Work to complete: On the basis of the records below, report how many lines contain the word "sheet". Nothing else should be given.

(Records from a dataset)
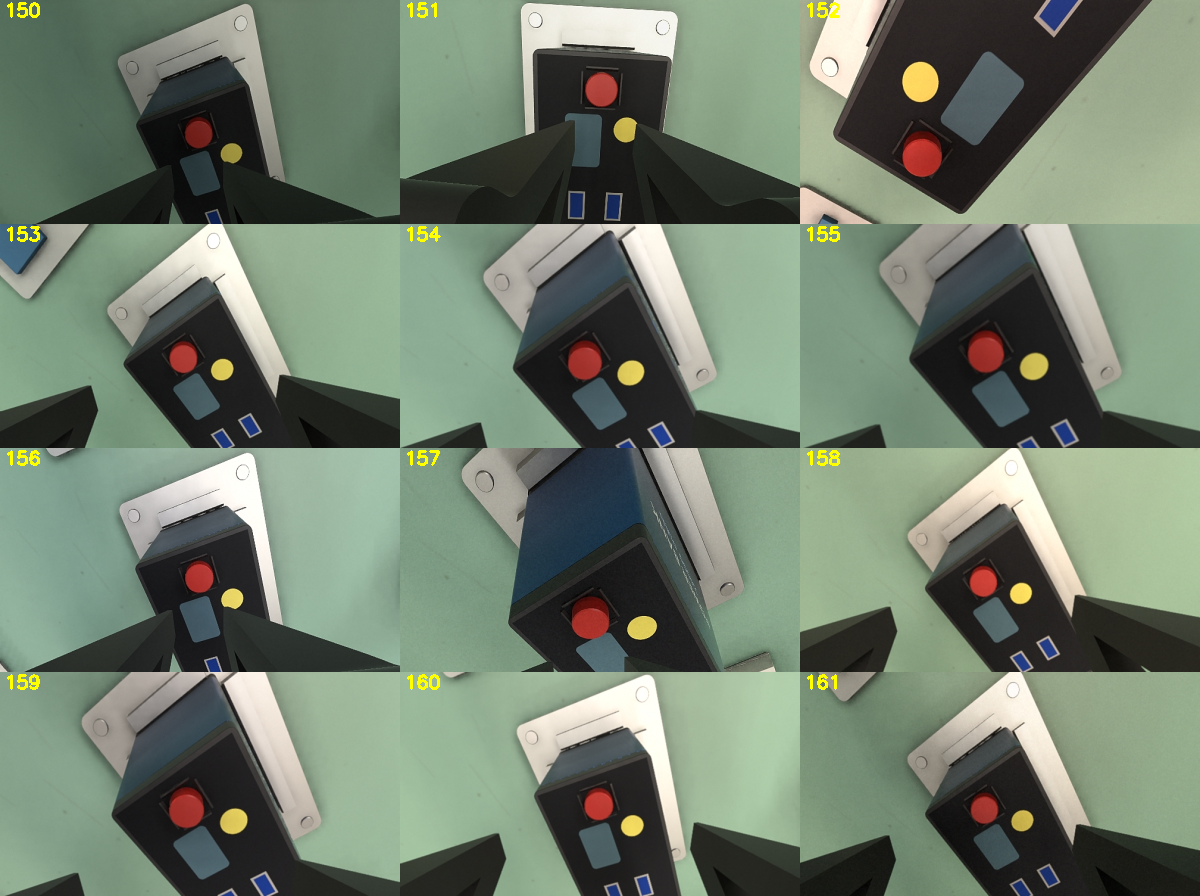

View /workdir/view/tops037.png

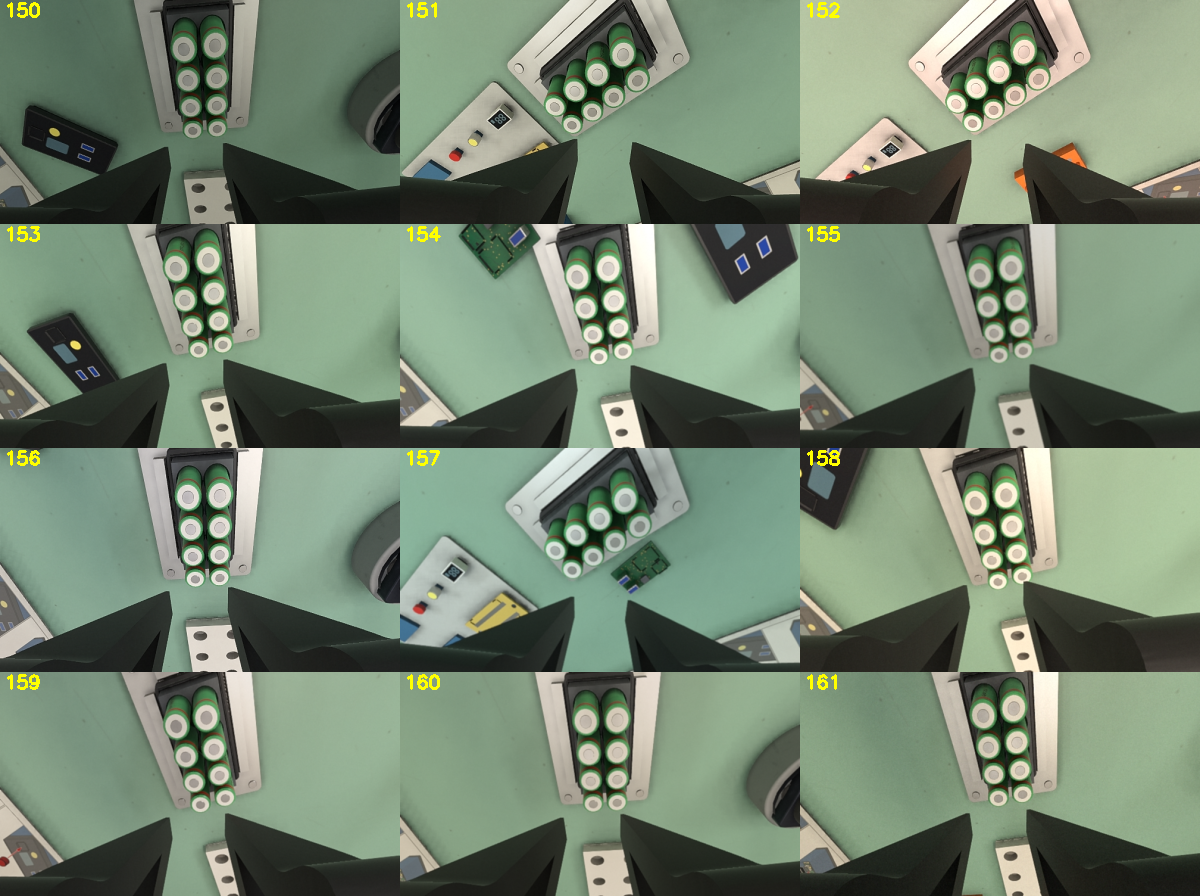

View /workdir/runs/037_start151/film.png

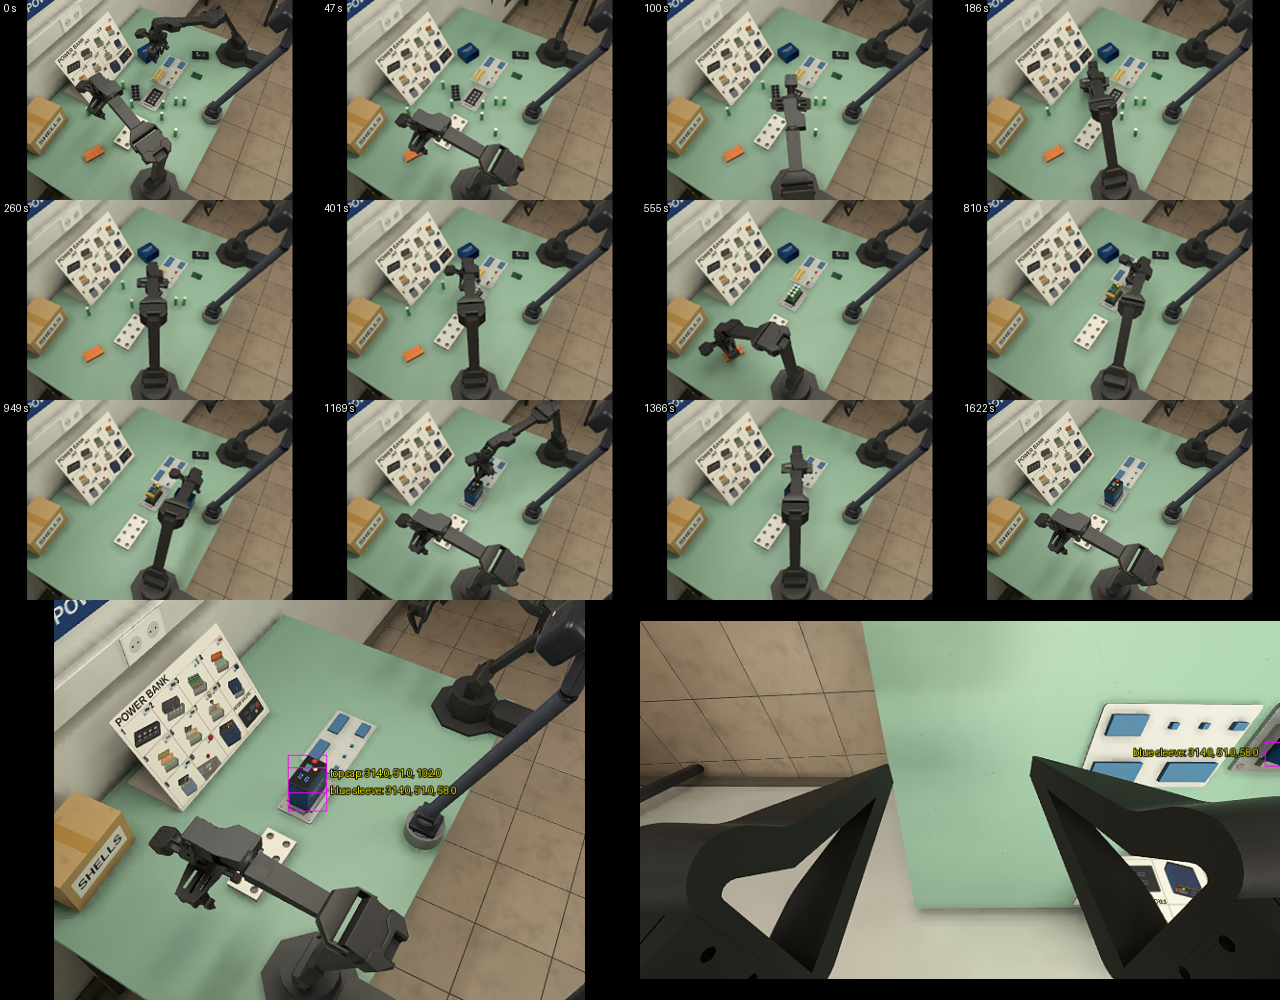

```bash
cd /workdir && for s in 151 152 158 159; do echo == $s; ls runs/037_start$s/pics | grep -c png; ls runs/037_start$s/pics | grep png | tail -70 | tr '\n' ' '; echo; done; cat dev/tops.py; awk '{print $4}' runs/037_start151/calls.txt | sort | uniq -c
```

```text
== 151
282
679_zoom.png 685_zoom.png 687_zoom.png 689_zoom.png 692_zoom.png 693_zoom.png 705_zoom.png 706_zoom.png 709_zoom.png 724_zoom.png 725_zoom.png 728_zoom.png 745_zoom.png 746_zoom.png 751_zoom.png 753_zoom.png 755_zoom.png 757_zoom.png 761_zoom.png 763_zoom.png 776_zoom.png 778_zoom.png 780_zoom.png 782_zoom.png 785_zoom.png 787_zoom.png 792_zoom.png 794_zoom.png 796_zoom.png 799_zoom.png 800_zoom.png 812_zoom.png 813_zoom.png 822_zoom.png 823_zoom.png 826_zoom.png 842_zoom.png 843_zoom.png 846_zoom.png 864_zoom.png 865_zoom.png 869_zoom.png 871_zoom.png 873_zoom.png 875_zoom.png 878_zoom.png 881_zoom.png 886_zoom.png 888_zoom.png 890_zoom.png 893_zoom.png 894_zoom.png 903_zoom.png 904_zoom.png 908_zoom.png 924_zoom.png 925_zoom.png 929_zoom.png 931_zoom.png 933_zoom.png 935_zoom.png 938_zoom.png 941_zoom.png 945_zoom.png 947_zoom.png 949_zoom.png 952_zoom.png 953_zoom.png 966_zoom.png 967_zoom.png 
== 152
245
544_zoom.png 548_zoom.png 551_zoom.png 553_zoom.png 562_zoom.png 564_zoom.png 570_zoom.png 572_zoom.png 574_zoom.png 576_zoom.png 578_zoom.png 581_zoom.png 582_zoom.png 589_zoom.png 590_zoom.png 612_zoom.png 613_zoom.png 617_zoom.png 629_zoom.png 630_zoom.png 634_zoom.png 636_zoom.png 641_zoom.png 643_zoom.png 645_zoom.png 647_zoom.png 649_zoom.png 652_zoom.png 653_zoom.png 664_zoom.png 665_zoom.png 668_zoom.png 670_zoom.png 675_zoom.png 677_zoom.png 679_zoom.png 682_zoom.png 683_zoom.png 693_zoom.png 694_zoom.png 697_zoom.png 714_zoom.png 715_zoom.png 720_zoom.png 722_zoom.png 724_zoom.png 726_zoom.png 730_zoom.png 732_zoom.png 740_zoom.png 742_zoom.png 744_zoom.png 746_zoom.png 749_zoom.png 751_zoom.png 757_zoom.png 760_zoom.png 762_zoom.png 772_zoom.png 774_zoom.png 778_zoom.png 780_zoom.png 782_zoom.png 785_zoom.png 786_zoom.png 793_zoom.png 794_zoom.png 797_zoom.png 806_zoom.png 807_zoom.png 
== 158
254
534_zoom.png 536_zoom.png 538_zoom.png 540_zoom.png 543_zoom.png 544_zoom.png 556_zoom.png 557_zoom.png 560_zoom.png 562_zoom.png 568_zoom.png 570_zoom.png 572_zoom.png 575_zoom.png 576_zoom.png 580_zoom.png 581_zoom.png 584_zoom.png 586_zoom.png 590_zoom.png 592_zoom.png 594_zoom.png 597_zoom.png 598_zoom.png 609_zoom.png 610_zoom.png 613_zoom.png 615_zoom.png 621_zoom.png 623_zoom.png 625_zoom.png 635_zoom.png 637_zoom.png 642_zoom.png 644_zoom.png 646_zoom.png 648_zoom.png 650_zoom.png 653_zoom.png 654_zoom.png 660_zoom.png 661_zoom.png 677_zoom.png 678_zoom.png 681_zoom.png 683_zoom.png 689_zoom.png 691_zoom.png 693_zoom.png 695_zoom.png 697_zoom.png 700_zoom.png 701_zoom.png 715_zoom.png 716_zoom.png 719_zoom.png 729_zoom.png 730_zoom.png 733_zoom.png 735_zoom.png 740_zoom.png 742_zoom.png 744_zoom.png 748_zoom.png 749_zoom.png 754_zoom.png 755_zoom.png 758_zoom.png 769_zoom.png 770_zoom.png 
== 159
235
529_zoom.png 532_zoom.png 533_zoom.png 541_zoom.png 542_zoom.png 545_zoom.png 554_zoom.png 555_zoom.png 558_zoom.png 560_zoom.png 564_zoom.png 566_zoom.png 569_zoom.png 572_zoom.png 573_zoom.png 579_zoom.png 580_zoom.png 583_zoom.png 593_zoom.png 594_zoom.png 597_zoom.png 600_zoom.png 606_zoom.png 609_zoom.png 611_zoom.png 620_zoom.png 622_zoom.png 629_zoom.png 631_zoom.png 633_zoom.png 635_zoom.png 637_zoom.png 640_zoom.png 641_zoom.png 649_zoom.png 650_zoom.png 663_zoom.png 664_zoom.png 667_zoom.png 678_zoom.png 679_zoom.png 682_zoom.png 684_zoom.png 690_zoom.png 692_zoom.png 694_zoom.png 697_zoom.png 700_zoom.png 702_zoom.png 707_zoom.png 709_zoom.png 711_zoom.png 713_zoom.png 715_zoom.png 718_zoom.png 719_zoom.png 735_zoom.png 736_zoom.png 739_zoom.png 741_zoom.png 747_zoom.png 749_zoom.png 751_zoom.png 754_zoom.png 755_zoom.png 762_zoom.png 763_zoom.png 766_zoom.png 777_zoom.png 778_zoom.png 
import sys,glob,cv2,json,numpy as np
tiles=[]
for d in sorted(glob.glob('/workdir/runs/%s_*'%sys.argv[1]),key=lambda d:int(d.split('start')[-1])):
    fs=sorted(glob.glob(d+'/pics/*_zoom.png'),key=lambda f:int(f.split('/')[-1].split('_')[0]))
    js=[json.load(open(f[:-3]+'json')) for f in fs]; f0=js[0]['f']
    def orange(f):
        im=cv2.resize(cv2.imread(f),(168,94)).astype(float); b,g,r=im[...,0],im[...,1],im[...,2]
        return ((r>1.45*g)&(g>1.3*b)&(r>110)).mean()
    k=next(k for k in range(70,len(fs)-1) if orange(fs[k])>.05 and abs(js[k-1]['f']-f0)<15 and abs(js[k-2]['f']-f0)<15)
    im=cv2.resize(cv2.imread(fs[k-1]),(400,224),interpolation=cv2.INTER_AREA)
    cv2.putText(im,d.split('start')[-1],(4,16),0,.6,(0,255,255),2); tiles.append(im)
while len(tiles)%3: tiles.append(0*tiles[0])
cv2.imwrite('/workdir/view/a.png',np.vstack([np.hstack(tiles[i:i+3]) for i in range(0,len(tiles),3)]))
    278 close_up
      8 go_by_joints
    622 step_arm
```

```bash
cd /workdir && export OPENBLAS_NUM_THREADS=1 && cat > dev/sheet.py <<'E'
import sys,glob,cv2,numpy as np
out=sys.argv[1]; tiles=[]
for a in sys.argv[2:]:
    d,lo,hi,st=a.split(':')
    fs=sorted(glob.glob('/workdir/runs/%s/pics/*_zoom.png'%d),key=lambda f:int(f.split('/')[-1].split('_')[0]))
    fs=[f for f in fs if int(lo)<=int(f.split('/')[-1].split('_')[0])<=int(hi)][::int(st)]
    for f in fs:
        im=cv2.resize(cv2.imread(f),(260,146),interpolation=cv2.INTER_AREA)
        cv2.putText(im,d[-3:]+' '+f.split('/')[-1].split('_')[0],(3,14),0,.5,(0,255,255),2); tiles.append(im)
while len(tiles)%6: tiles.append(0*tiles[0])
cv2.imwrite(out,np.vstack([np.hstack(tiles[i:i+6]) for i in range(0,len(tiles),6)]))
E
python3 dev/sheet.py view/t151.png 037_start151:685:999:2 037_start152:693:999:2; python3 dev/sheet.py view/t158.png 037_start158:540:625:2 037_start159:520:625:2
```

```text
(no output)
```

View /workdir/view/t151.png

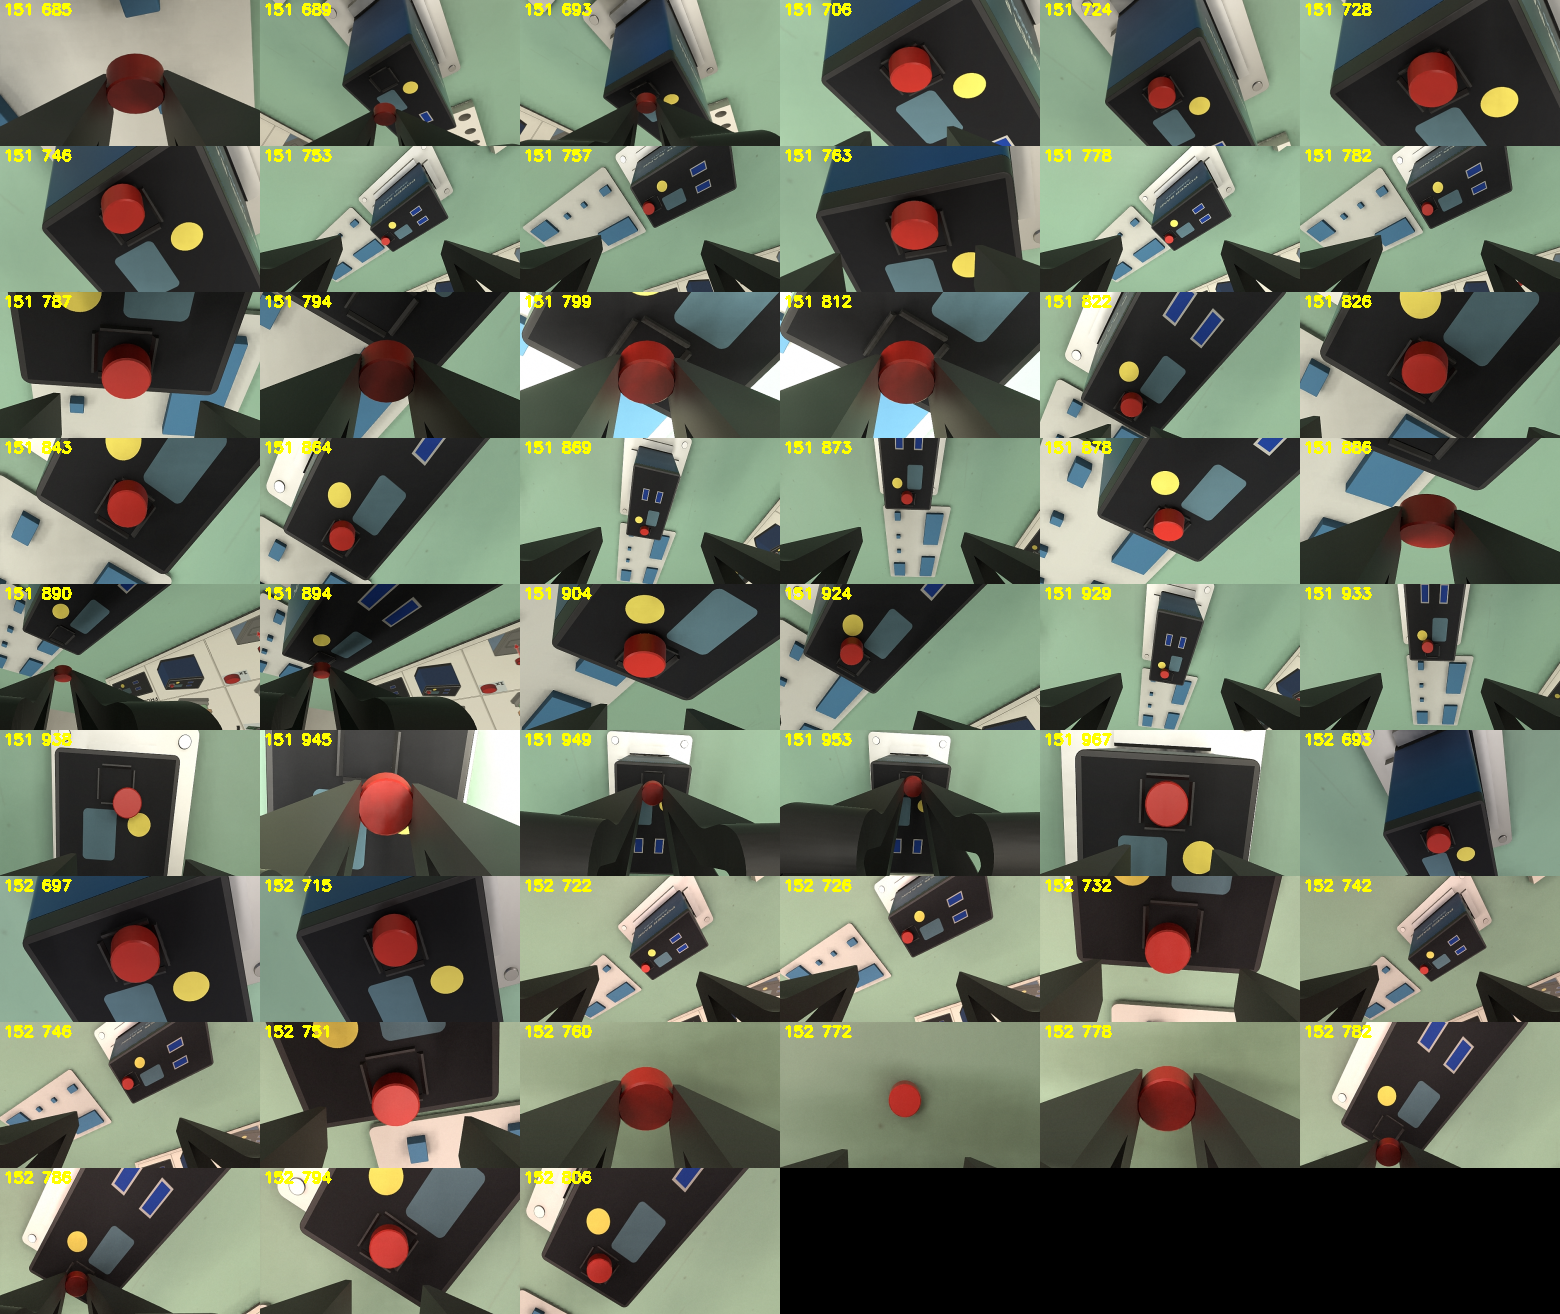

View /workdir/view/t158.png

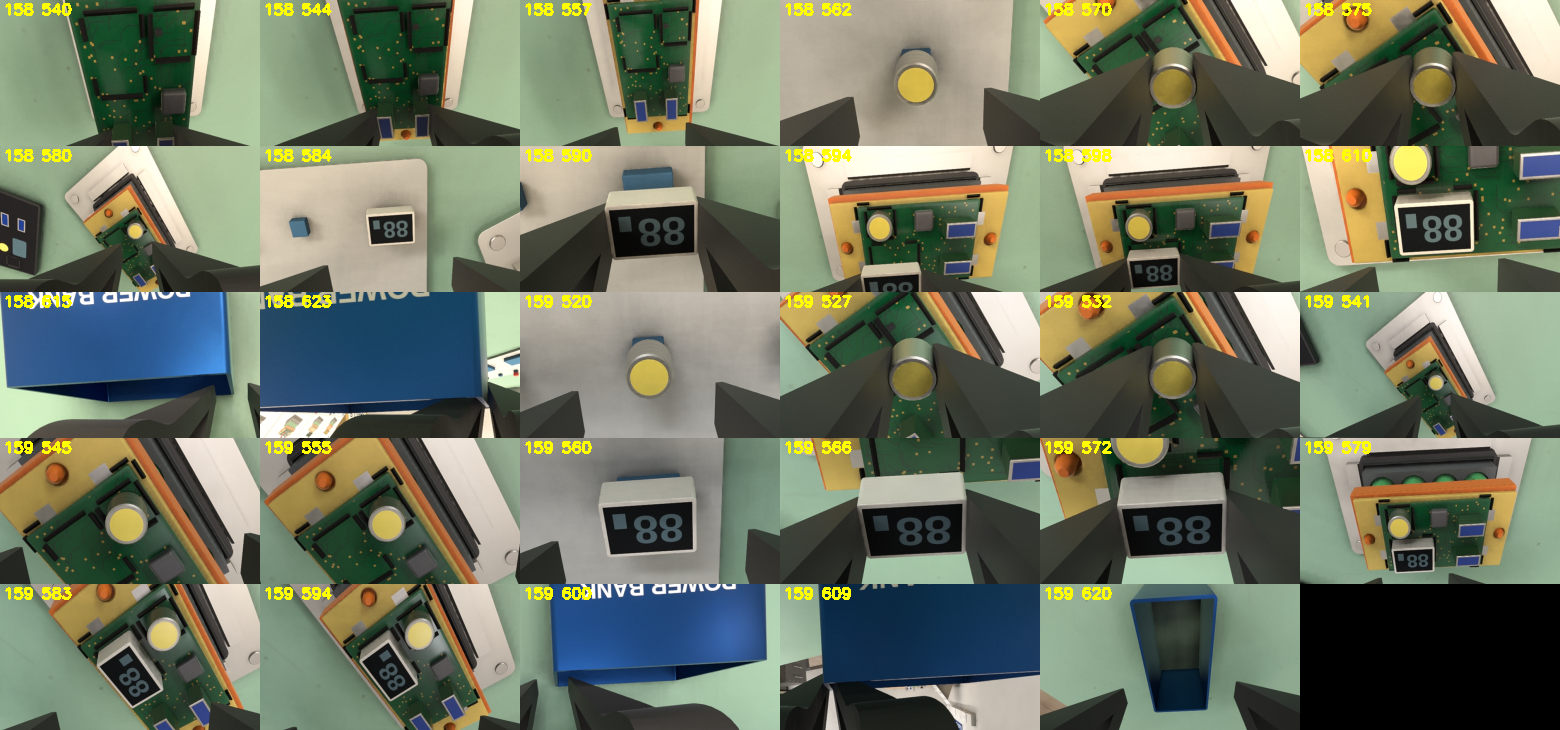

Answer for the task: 2